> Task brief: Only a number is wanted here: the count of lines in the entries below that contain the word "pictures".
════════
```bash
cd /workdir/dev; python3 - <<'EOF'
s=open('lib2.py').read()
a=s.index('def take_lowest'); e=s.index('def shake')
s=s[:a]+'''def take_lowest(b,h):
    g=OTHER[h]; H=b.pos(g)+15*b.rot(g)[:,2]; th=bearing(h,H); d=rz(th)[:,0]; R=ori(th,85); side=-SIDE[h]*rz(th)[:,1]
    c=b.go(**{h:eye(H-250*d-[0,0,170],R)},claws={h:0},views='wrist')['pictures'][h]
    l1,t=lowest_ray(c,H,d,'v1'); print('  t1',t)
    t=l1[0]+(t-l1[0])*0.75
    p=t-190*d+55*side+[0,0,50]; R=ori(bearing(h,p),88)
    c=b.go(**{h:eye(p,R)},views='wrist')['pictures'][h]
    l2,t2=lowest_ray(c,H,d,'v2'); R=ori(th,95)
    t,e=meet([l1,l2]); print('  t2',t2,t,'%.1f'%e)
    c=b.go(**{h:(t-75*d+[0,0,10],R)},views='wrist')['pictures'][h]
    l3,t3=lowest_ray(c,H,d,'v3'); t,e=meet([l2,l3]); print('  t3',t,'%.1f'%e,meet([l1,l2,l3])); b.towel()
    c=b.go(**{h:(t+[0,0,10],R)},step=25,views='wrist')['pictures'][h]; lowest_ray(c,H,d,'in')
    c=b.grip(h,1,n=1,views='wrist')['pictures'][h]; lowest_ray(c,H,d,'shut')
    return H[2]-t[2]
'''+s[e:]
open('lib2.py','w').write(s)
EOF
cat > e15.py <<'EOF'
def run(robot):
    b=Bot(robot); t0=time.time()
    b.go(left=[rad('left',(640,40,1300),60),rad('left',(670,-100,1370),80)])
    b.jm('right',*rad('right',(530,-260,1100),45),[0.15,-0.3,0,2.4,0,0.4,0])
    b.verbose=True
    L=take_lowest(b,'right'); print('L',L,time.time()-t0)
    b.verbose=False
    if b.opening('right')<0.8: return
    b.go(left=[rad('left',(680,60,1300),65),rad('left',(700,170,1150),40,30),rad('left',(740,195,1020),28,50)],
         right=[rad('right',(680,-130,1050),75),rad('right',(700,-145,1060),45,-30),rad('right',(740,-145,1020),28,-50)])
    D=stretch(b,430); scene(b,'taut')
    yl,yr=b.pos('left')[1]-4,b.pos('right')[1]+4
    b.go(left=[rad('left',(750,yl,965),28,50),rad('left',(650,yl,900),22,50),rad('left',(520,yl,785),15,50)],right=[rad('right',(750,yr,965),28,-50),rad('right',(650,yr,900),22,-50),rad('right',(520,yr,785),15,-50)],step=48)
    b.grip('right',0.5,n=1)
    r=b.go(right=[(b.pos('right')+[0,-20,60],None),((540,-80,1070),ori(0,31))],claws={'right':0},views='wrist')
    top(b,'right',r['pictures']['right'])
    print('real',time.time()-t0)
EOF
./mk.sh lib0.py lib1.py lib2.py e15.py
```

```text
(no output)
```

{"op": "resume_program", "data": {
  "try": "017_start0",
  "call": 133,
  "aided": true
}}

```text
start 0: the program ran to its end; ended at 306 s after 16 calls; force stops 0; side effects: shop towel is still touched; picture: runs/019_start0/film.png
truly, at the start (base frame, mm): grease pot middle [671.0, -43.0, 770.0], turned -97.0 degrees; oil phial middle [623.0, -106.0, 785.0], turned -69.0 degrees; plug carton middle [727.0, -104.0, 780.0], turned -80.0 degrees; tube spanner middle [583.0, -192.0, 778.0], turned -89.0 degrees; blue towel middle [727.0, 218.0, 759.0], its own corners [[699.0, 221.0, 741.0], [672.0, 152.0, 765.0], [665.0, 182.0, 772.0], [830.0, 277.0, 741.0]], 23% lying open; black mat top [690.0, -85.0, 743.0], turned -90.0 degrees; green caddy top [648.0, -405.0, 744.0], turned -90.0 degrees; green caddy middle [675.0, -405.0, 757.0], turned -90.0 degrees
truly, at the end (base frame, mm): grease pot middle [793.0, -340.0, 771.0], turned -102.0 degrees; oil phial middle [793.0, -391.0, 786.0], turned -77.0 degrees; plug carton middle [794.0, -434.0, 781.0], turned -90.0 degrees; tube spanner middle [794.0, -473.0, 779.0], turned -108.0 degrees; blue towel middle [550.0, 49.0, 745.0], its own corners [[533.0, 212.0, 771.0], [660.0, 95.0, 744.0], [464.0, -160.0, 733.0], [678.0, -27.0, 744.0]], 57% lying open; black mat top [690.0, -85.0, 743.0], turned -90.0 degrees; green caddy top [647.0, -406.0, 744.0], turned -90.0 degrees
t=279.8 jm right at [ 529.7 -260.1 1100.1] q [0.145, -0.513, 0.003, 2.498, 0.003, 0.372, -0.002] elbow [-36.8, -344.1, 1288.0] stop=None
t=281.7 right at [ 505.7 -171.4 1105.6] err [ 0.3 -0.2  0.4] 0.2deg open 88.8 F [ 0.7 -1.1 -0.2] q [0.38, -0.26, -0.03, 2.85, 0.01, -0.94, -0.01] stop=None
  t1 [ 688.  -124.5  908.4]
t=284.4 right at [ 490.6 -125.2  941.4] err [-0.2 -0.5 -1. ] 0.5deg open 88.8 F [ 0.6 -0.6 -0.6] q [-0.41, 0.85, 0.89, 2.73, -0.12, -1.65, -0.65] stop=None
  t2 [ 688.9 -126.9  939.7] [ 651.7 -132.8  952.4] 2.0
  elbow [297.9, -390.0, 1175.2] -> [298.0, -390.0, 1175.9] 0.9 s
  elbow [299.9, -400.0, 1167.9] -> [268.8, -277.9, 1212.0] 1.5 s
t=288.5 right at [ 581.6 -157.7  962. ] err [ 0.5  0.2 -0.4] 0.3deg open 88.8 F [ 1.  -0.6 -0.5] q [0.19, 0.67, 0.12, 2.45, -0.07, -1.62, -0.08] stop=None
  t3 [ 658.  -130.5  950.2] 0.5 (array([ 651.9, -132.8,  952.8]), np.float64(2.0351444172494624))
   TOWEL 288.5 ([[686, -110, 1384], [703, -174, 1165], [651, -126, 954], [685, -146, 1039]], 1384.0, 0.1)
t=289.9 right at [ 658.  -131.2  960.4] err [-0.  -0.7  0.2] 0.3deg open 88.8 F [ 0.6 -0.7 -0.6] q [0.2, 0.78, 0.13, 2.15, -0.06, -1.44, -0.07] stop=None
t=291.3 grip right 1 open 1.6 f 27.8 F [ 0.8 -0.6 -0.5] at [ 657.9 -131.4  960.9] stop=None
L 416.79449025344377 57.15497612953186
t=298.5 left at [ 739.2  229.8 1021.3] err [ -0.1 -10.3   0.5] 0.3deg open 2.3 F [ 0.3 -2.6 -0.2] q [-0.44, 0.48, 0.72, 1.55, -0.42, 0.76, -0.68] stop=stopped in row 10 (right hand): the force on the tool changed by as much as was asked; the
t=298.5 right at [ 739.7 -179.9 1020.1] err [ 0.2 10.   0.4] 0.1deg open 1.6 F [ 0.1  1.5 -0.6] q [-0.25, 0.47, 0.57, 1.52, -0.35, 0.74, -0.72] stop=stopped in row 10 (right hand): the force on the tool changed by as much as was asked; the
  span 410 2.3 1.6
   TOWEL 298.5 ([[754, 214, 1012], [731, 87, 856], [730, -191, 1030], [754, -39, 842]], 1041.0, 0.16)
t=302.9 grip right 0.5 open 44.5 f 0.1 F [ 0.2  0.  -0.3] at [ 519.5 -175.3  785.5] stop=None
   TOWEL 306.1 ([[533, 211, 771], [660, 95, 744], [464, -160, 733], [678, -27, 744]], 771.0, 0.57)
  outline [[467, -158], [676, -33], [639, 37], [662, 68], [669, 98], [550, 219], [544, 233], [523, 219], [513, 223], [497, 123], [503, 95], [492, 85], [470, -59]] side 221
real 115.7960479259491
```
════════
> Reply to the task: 6